Incident & Postmortem Accountability Automation
Situation
ezCater had a persistent incident problem that was not improving despite process changes. Postmortems were completed inconsistently. Follow-up actions were tracked loosely and often dropped. The same classes of incidents recurred.
The organizational assumption was that this was a process problem — that better templates or more reminders would fix it. I diagnosed it as a cultural and operational problem.
Decision
I proved it with data. I pulled incident records, postmortem completion rates, and follow-up action closure rates. The numbers showed that the issue was not awareness — people knew what to do — but accountability. There was no systematic enforcement of postmortem completion or action follow-through.
I conceived of, created, and managed a program with two components:
First, I created a tagging system in Jira for teams to tag their incident-inspired investments in the backlog, then built a Jira board to filter on those items. This made something visible that had been invisible: whether teams were actually investing in work that came out of incidents. They weren’t.

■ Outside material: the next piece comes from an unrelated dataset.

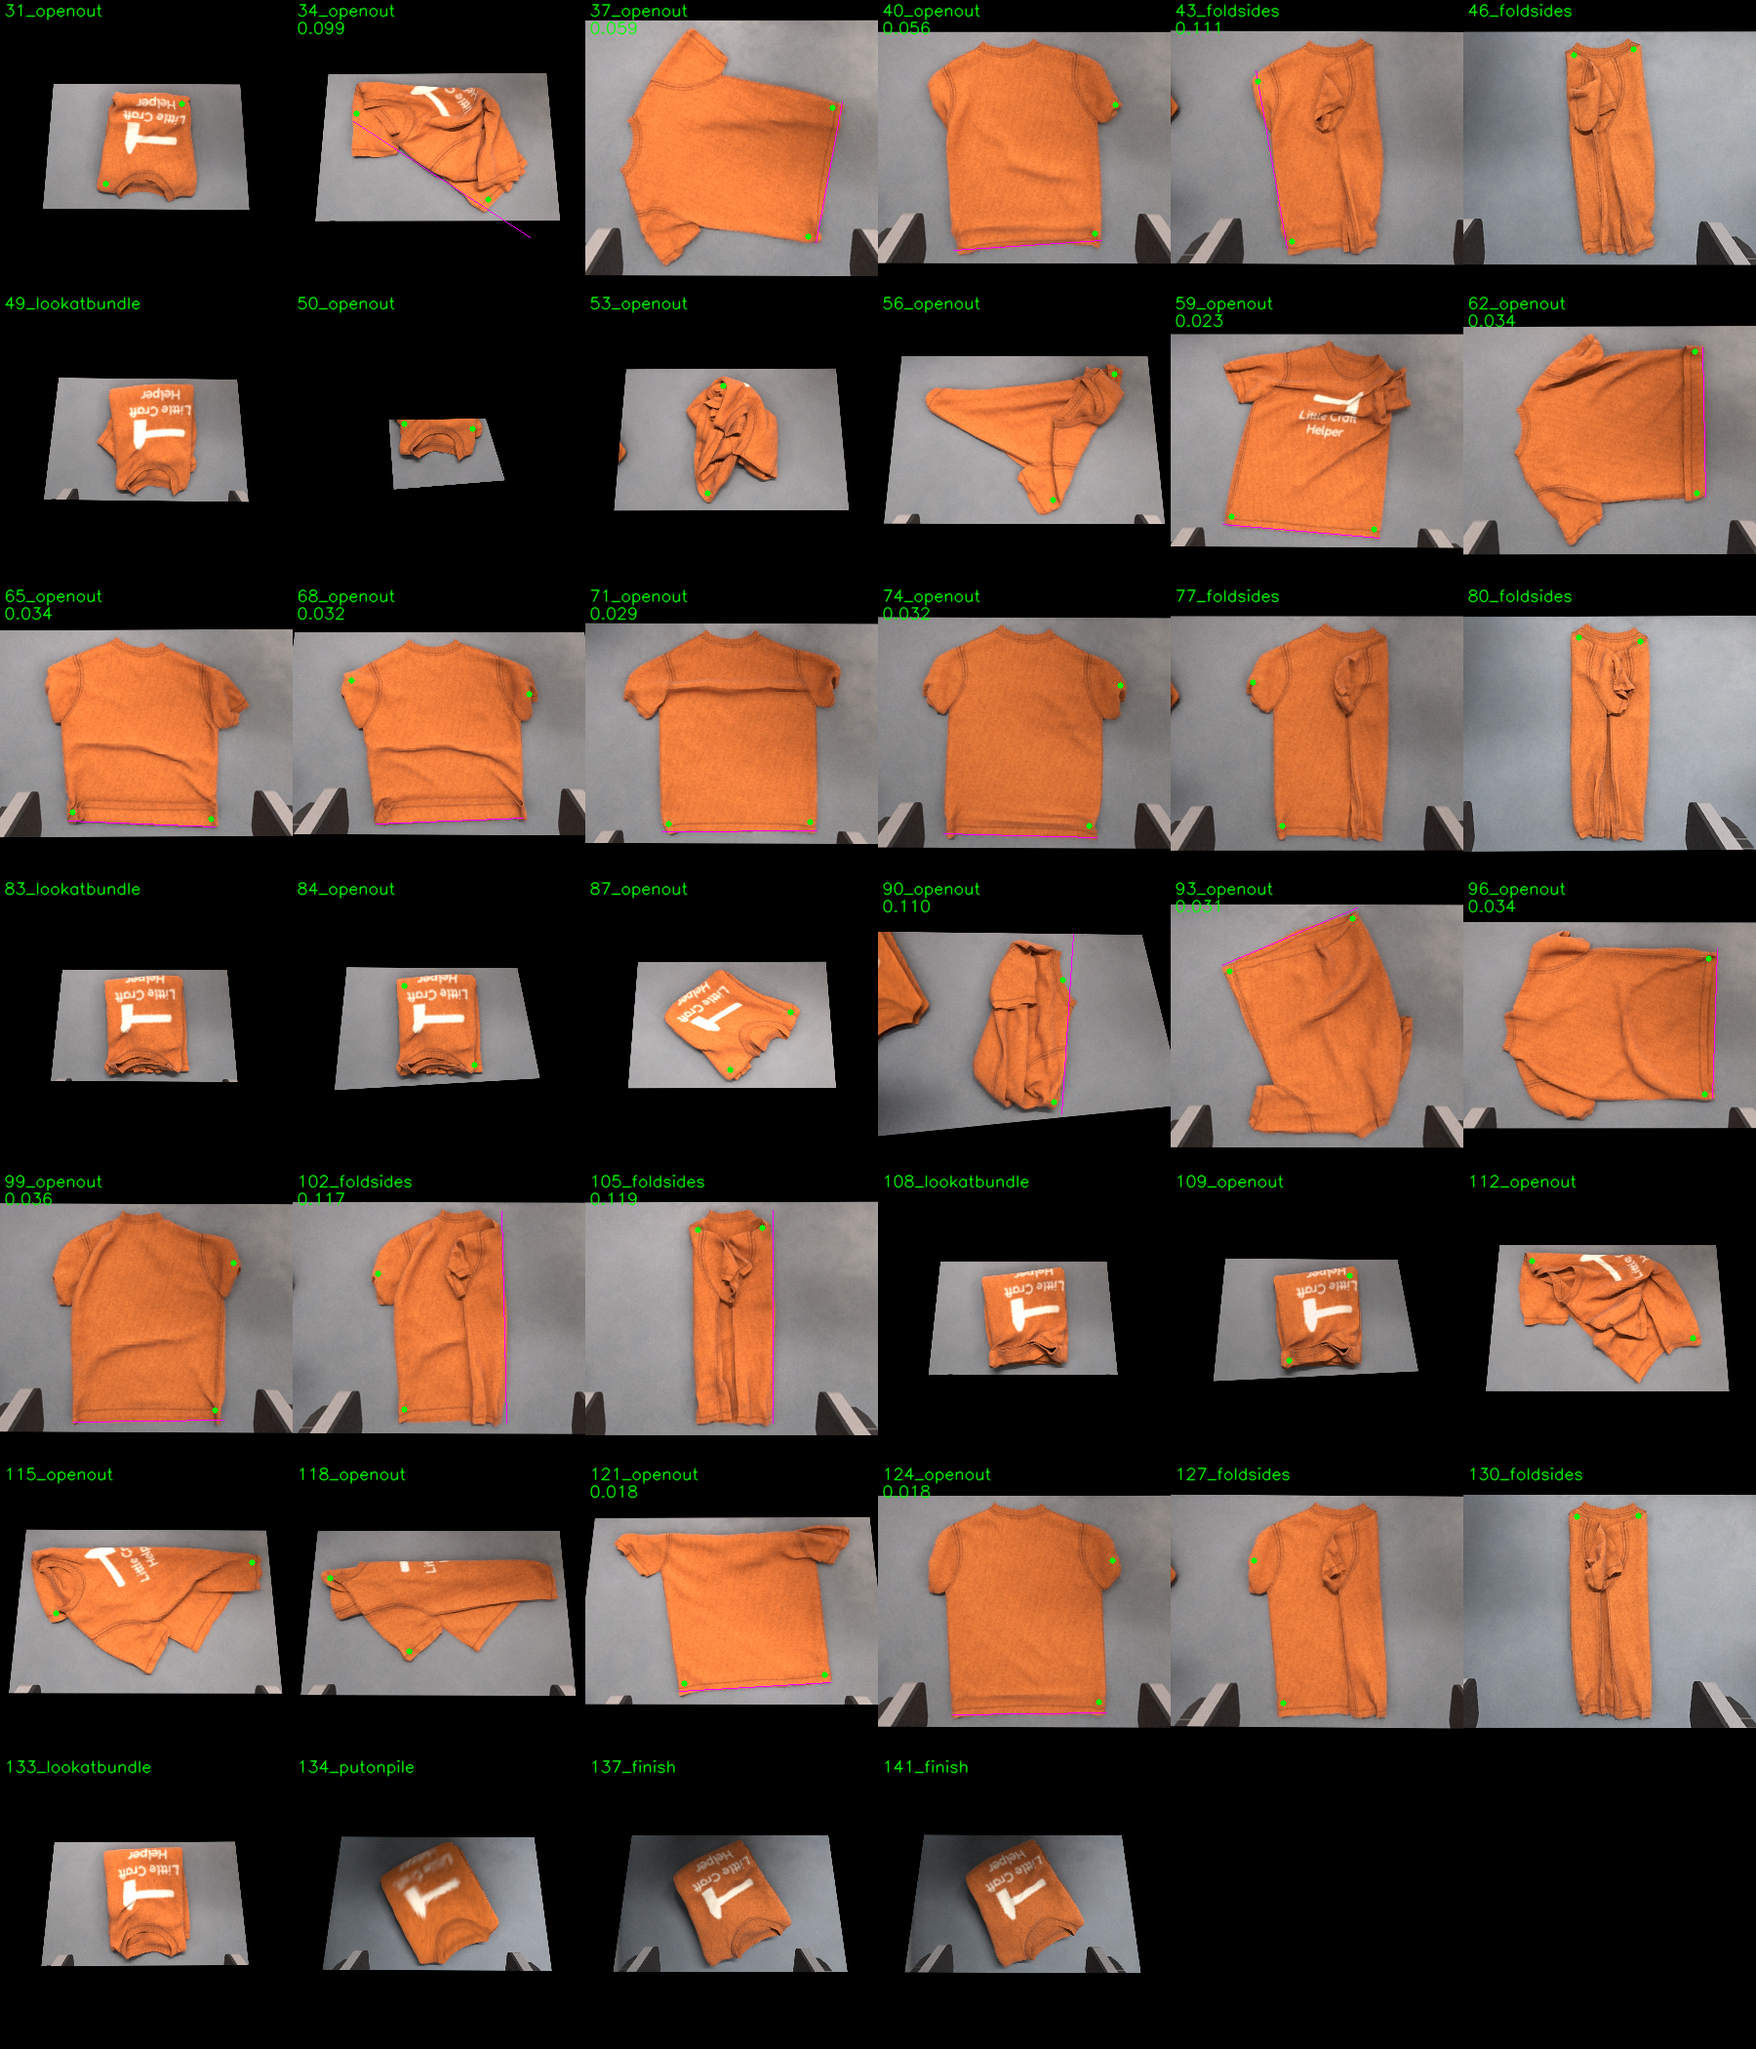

Second, I created a dedicated Jira project to track postmortem completion. When incidents were declared in Slack, the existing Slack automation was augmented to create postmortem tracking items with a two-week completion window. Progress — or lack of it — was visible on the board. Emails nudged compliance.
Risk
There was pushback that this reduced product capacity. The argument: engineering time spent on postmortems and follow-up actions is time not spent on features.
This is a real tradeoff, and I accepted it deliberately. The counter-argument I made: if we don’t operate what we’ve already built, new features compound the problem. Reliability debt was accumulating faster than product velocity was paying it down.
Change
There was an uptick in postmortem completion rates, though the quality of reports and incident-inspired investments remained about the same. That was expected — the primary goal was not to fix everything immediately. The goal was to get data so we could understand the problem and behaviors well enough to iterate.
The real change was visibility. Before the program, nobody could answer “are teams investing in incident-driven work?” or “are postmortems getting done?” After, both questions had clear, visible answers — and the answers were uncomfortable enough to sustain the conversation.
What This Demonstrates
- Diagnosing cultural problems, not just process problems: The fix was not a better template. It was visible accountability.
- Data before advocacy: I proved the problem before proposing the solution.
- Willingness to absorb pushback: Operational accountability is not popular when the organization is under product delivery pressure.
- Systems thinking: The automation removed the failure mode (individual follow-up) rather than adding more process on top of the existing failure mode.